Títulos y méritos no le faltan. Su doctorado en Derecho lo consiguió en Madrid tranquilamente, sencillamente, sin jactancia. Con la misma tranquilidad que supo imprimir a su brillante y amplia obra literaria: Más de veinte piezas teatrales, bellísimos libros de poesía, libros de ensayo, de viajes, aquella inolvidable serie televisiva sobre “El Séneca”, personaje con “toda la gracia del mundo”, como dirían en la Andalucía de sus orígenes. Los modernos guionistas de Televisión han sido incapaces de producir algo semejante. Y sus artículos de prensa. ¿Cuántos, don José María? ¿Dos mil, tres mil a lo largo de su vida? Y su oratoria. ¡Ah, su oratoria! Donde usted hablaba se llenaban las salas. Y cuando hablaba se cortaba el silencio, se aupaban los corazones, se caía la baba.
Eso de que le tienen a usted olvidado no es del todo verdad. Valéry decía que la misión del poeta no es buscar inspiración para sí mismo, sino inspirar a sus lectores. Y millones de personas, entre las que me cuento, inspiradas por sus versos en el ancho mundo de la lengua española, no pueden olvidarle a usted. Imposible. Discriminado sí que le tienen los mezquinos historiadores de la poesía castellana. ¡Y lo que le importará a usted eso! La elegancia espiritual del gaditano pasa de definiciones, de aplausos o de olvidos.
¿Por qué, vamos a ver, hay quienes se empeñan en excluirle a usted de la Generación poética del 27? ¿Es usted menos poeta que Vicente Aleixandre, Dámaso Alonso, Manuel Altolaguirre, Luis Cernuda, García Lorca, Jorge Guillén, Emilio Prados, Pedro Salinas o que su paisano Rafael Alberti? ¡Distinto sí que es! ¡Es claro! Todos somos distintos a todos. ¡Aviados estaríamos si los autores escribiéramos todos igual, anduviéramos con el mismo contoneo de caderas y usáramos idénticos cristales para ver la vida! Si Alberti, de ahí al lado, de ese Puerto de Santa María por donde Cádiz se prolonga es propagador de eso que llaman materialismo dialéctico y a usted le da la gana de expresarse en un espiritualismo católico de por libre, ¿qué mal hay? ¡Allá cada cual con sus sentimientos y con sus ideas! La poesía no es de izquierda ni de derecha, ni católica ni marxista. Decía Mollarme que la poesía no se hace con ideas. Y menos con ideas políticas. Entonces ya no es poesía. Es panfleto en verso. Y no sé por qué me viene a la mente el nombre de Arrabal.

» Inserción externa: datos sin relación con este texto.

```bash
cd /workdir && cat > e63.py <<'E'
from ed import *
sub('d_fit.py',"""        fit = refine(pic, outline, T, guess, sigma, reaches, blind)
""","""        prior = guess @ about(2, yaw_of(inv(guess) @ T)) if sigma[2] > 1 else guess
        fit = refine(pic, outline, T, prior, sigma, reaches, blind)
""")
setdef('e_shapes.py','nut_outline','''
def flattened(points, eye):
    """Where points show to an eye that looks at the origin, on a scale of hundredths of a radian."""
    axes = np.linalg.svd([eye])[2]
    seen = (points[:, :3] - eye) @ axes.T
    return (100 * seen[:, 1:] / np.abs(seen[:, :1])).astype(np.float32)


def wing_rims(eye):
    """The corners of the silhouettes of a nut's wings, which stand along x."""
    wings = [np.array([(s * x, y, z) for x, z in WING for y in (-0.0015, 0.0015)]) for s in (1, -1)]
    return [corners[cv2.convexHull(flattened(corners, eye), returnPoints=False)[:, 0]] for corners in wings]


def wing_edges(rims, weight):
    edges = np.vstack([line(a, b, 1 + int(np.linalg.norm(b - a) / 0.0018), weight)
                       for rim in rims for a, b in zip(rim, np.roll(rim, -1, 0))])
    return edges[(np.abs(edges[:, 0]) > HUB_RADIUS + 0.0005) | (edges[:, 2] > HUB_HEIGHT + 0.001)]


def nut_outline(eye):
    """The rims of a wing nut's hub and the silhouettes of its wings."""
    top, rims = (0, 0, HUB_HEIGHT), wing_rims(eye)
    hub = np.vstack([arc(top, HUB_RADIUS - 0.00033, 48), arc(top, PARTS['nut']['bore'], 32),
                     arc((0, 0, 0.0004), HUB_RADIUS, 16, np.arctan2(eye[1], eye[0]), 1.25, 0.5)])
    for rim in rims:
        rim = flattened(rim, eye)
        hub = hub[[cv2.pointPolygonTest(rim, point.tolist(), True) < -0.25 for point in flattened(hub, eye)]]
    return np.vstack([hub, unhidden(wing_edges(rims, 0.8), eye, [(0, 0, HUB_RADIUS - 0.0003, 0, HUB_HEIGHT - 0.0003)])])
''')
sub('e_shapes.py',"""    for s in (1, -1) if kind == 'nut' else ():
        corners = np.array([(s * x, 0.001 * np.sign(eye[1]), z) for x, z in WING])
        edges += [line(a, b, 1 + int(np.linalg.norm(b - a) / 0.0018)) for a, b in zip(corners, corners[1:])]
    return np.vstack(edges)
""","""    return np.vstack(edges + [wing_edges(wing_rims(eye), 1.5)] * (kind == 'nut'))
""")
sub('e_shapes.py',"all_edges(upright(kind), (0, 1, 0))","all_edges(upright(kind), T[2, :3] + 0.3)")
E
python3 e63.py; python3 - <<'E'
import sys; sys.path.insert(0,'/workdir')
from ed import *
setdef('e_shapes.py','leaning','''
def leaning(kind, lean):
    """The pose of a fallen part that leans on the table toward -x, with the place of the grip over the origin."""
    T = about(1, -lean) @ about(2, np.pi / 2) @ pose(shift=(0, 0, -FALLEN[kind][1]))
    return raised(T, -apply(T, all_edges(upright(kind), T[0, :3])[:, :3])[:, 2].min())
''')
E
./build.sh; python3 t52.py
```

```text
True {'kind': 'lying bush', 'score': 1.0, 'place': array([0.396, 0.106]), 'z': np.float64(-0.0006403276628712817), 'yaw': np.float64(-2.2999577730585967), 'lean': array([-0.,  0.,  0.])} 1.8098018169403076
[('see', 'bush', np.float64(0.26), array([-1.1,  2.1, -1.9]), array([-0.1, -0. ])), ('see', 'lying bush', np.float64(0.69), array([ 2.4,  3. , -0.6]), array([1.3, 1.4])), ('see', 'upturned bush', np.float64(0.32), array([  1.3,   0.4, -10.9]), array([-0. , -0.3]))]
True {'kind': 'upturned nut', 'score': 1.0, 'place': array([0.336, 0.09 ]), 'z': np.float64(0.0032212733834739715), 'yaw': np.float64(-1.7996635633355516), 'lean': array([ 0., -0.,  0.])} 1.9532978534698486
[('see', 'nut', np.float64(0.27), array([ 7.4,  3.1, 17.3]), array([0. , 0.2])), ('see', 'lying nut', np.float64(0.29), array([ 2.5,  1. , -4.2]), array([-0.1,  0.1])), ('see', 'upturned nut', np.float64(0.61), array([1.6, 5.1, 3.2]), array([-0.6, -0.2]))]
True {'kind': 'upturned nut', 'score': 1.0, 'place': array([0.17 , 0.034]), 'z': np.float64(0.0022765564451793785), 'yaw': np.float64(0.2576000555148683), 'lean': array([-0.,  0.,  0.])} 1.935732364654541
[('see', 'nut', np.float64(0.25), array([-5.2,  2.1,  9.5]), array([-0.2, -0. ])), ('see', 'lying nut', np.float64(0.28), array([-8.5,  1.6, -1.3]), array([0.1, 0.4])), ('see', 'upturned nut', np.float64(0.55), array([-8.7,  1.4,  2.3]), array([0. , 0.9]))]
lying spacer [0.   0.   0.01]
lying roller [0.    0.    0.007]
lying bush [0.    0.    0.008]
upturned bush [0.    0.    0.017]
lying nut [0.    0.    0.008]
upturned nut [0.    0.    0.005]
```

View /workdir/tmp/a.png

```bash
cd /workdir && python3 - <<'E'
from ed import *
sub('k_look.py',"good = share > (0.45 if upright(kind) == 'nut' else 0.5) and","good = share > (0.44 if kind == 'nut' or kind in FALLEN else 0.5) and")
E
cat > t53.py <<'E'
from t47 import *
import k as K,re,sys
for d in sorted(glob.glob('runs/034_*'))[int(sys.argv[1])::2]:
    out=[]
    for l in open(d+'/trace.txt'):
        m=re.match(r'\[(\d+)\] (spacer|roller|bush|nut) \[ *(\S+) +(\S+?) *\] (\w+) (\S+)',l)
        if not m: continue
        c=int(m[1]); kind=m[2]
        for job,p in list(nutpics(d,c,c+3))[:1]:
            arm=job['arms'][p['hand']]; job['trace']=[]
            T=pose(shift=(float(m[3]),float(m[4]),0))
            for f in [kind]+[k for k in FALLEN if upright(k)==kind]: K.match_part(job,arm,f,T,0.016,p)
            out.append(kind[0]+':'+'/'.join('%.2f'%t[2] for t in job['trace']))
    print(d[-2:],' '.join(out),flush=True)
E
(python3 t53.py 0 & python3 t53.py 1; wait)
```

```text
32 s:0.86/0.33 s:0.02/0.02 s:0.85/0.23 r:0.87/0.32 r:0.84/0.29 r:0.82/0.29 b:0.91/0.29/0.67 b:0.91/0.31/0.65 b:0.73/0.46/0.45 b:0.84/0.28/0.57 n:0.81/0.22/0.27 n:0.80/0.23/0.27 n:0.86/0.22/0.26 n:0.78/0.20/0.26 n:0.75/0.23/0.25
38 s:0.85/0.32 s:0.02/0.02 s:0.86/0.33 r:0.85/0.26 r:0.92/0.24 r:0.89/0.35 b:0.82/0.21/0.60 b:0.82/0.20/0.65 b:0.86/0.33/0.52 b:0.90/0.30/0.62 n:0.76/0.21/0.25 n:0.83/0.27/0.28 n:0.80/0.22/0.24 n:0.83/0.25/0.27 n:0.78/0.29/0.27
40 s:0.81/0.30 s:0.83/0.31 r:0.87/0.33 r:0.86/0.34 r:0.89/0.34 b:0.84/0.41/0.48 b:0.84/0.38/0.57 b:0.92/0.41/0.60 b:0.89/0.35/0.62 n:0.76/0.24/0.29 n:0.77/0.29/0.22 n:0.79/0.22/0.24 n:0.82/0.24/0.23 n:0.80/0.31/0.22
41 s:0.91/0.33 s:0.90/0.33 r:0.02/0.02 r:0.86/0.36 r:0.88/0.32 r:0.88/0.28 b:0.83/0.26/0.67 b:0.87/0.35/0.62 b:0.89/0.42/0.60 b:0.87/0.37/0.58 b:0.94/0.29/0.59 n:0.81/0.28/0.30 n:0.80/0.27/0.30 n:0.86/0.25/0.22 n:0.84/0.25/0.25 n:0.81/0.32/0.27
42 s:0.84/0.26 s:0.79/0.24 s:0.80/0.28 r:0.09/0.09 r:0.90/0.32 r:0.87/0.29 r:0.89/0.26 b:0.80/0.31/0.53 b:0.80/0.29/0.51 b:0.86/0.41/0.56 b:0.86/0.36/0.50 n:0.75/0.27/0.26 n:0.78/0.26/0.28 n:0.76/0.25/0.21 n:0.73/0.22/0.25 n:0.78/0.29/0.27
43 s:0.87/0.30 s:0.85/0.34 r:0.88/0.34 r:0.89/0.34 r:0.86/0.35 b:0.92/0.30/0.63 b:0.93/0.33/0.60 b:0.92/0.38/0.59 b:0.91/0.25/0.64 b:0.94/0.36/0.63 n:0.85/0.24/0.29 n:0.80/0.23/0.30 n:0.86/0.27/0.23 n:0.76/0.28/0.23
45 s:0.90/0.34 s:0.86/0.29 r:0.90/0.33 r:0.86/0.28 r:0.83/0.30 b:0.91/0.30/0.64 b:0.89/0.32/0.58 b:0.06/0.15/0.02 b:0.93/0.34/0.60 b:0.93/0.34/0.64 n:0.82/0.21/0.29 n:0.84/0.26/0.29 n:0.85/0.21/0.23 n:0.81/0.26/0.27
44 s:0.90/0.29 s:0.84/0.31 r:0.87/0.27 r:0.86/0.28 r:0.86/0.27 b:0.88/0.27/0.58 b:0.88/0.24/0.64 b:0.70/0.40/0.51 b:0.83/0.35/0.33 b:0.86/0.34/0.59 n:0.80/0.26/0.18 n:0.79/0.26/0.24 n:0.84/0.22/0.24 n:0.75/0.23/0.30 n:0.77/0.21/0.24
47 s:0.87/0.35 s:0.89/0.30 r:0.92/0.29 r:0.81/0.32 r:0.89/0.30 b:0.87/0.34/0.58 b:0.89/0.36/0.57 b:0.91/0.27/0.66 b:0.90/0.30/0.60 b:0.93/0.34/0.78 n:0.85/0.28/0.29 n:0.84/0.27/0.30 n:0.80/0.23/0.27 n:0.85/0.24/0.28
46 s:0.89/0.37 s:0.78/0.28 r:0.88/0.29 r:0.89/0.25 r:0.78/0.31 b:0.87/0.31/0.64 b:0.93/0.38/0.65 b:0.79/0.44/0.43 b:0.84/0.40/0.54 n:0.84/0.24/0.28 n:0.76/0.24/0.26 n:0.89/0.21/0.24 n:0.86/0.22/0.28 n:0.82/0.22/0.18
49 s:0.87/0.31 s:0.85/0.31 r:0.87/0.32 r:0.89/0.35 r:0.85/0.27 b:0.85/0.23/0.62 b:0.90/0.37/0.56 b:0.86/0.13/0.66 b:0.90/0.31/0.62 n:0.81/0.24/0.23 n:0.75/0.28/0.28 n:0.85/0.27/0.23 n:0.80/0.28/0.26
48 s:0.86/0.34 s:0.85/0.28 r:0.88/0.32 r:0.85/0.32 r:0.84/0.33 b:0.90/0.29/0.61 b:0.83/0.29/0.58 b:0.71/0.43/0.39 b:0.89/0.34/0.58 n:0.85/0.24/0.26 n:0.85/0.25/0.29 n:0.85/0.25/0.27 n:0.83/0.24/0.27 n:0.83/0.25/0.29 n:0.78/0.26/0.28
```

Aún no le he dicho por qué le escribo esta carta. Disculpe. El pasado 19 de mayo el rey de España le impuso a usted la insignia de la orden del Toisón de Oro, la condecoración de mayor prestigio en el mundo. Se la concedieron “por los servicios prestados durante muchos años a don Juan de Borbón y por la lealtad que ha tenido a la institución monárquica”.
Leí mucho papel sobre este acto. Periódicos y revistas se ocuparon de usted y le hicieron preguntas. Puede que no lo recuerde, pero en todas sus contestaciones destacaba una frase: Que aquello no le emocionaba, que ya tiene usted muchos años y pasa de emociones. Fueron palabras, claro; porque en las fotografías del acto que pude ver aparecía usted visiblemente emocionado. Naturalmente emocionado. ¡Humanamente emocionado, don José María!
Y de esto quería yo hablarle, de la emoción. No podré, porque esta sección sólo dispone de una página y la estoy consumiendo ya. ¡Lástima! Pero aún me queda tiempo para decirle que mi primera emoción teatral y religiosa me la proporcionó usted: Tenía yo nueve años cuando asistí a una representación de “El Divino Impaciente”, la obra que le lanzó a la fama como autor teatral. Y creo que en aquel patio de butacas sentí mi primer contacto serio con lo divino. También me he emocionado y hecho emocionar a centenares de personas recitando su bellísimo y profundo poema “Romance del Hijo”. ¡Yo he puesto mi eternidad en un capullo tan tierno…!” De memoria me lo sé, señor Pemán.
No, don José María; la emoción no tiene edad. Se emocionan los niños entre campos de amapolas y espumas de playas tranquilas; se emocionan los adultos ante el amor arraigado y los besos sin engaños; se emocionan los ancianos junto al fuego compañero, descargando sus años cansados en el hombre amigo, en el brazo familiar. Tolstoi decía que cuando uno se emociona llega a creerse el eje del universo. Verdad. Y son más bellas esas emociones que vivimos en común cada día, esos lazos misteriosos que nos atan con sensibilidad acorde a otros corazones, a otras almas, a otras emociones.
Y con algo de emoción también, don José María, me despido y le saludo.